New roles nurses serving chronically ill patients
Southwestern Vermont Medical Center (SVMC) embarked on their Transitional Care journey in 2013 by redeploying and preparing acute care Clinical Nurse Specialists from the ICU, ED and Telemetry units.
November 30, 2016SVMC has partnered with all primary care practices in their service area, navigating with chronic care patients from one setting to another, working closely with the medical home, skilled nursing facilities, homecare partners and community agencies. In the past 2 years, their TCM program has expanded to include clinical pharmacists, social workers, certified diabetes educators, respiratory therapists, health promotion advocates stationed in the ED, and a leading Community Care Team (behavioral health and addiction) and Interact educator (skilled nursing facilities).
“Our Chief Nursing Officer supported us to do a pilot program with an investment of hospital resources based on declining inpatient volume jeopardizing appropriate use of Clinical Nurse Specialists.

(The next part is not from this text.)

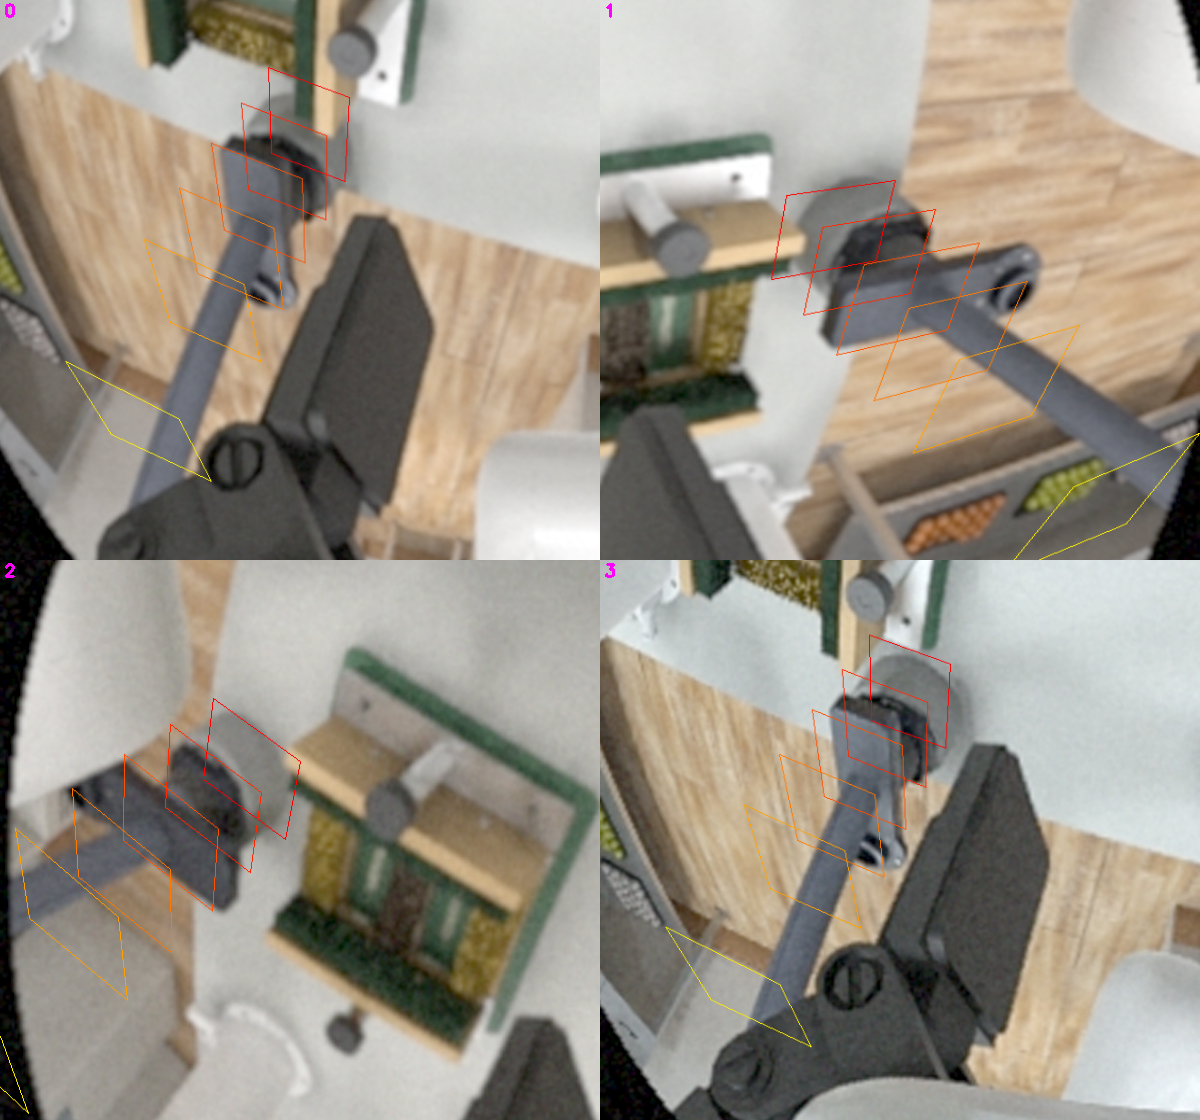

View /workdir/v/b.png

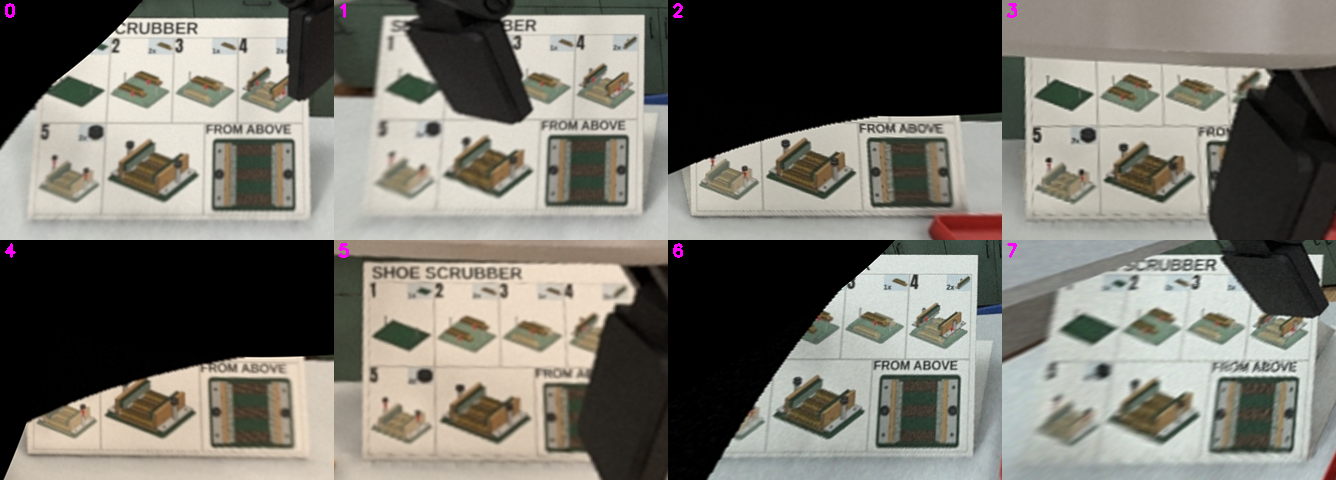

When we were able to demonstrate a consistent 68% decrease in hospital admissions for our patients, we were able to convince the CFO and CEO that this was an important part of transforming healthcare delivery and meeting the triple aim.”
Expert clinical nurse specialists–now Transitional Care Nurses, navigate with patients from one setting to another are able to clearly identify gaps in care, coordination, communication and opportunities for improvement. On the horizon for SVMC is an expansion to include maternal newborn patients with addiction/mental illness, community dietician and physical/occupational therapist (ED and community). In SVMCs community, it is clear more resources are needed to address socio-economic issues interfering with creating a healthy community, and “we are leading an accountable community of health project working closely with community partners.”